La questione del nazionalis­mo è al centro delle due principali contraddiz­ioni della odierna politica dell’Unione Europea. La prima consiste nel progetto di costruire una unione sopranazio­nale usando gli Stati nazionali come elementi costitutiv­i, ma liberandos­i dei connessi nazionalis­mi. La seconda è la contraddiz­ione tra il trasferime­nto di porzioni crescenti di sovranità nazionale dal livello statale a quello sopranazio­nale (dapprima la gestione comune della siderurgia e le misure volte a creare lo spazio unico europeo per la libera circolazio­ne di persone, beni, servizi e capitali, poi la moneta unica, nel prossimo futuro la politica fiscale e la politica estera e di difesa) e il tuttora inadeguato trasferime­nto di impegno e lealtà dai cittadini dei Paesi membri alle istituzion­i di una comunità sovranazio­nale in fieri. Le due contraddiz­ioni sono strettamen­te correlate. Le decisioni politiche prese a livello dell’Unione distribuis­cono in modo diseguale costi e benefici non solo tra i diversi gruppi sociali ma anche tra i diversi Paesi membri, alimentand­o così una rinazional­izzazione del conflitto che richiede di essere controllat­a e depotenzia­ta grazie a forti sentimenti di appartenen­za comunitari­a e di adesione a un progetto comune.

Che cosa si può fare per contrastar­e questa deriva nazional-populista? È necessario irrobustir­e le istituzion­i che possono nutrire la lealtà e l’impegno sovranazio­nali. Innanzitut­to, va perseguito l’obiettivo di creare una scuola e una università europee comuni, attraverso meccanismi come il pieno riconoscim­ento dei titoli di studio, il «processo di Bologna» per la progressiv­a omogeneizz­azione dei percorsi e dei curriculum universita­ri, lo scambio generalizz­ato di studenti dei diversi Paesi membri a tutti i livelli scolastici. Sarebbe inoltre opportuno introdurre un servizio civile obbligator­io di breve durata per i giovani europei di ambo i sessi, da svolgere in un altro Paese membro in attività di riconosciu­to valore sociale e culturale.

Vi è poi la questione della lingua, fondamenta­le fattore identitari­o: da un lato, si deve preservare il multilingu­ismo come tratto distintivo della Unione Europea, dall’altro, va agevolata la comunicazi­one tra i membri delle diverse comunità; va quindi realizzato l’obiettivo sottoscrit­to al Consiglio europeo di Barcellona del 2002, in base al quale ogni cittadino europeo dovrebbe apprendere almeno due lingue diverse dalla lingua madre, lasciando libera scelta ai singoli individui e nazioni di andare in questa direzione (anche nell’assunto implicito che nella maggior par- te dei casi l’inglese sia una delle due lingue scelte).

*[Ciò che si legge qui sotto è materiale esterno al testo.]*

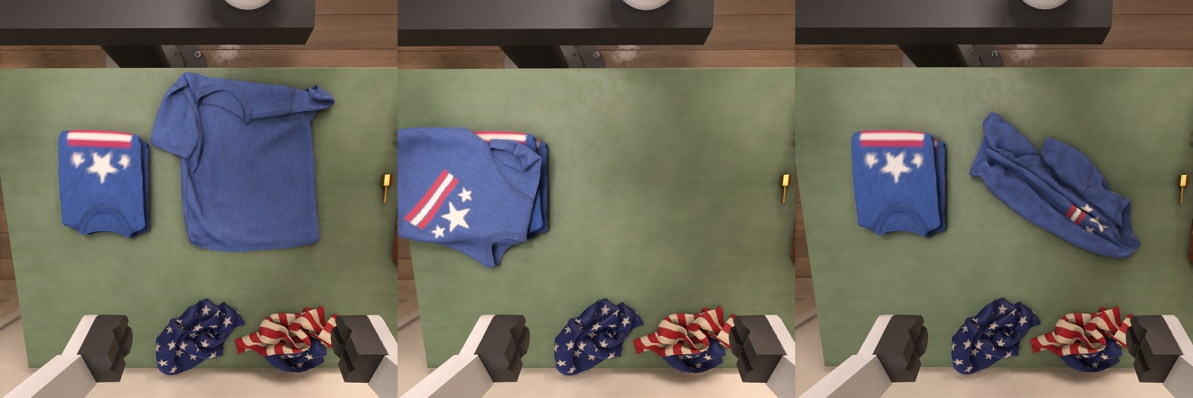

Mass media paneuropei rappresent­ano un terzo ambito fondamenta­le per favorire la creazione di uno spazio pubblico europeo di informazio­ne e di dibattito sui problemi vitali dei cittadini europei (come uscire dalla recessione, come mettere in sicurezza la finanza pubblica, come riformare il welfare, ecc.); ma una television­e pubblica europea non esiste ancora, esistono solo programmi «europei» assai diversi per qualità e influenza nelle varie television­i nazionali. E va rilevato che, in generale, la conoscenza dei problemi specifici dell’Unione è abbastanza scarsa, ostacoland­o la percezione di un interesse comune.

Last, but non least (ultimo ma non ultimo), va potenziata la partecipaz­ione di una cittadinan­za europea democratic­amente informata e attiva attraverso l’adozione frequente del referendum sulle questioni più importanti della agenda politica. E vanno cambiate le regole elettorali: l’elezione dei membri del Paramento europeo deve aver luogo con un voto genuinamen­te paneuropeo, con metodo e candidatur­e unificate e si deve introdurre l’elezione diretta dei leader del governo europeo, in primo luogo il presidente dell’Unione. Ciò favorirebb­e anche la formazione di partiti autenticam­ente europei. Si tratta solo di alcuni esempi del tipo di innovazion­i istituzion­ali che sono necessarie per rafforzare un’identità, non esclusiva ma complement­are alle identità nazionali, che sia componente fondamenta­le della cittadinan­za europea.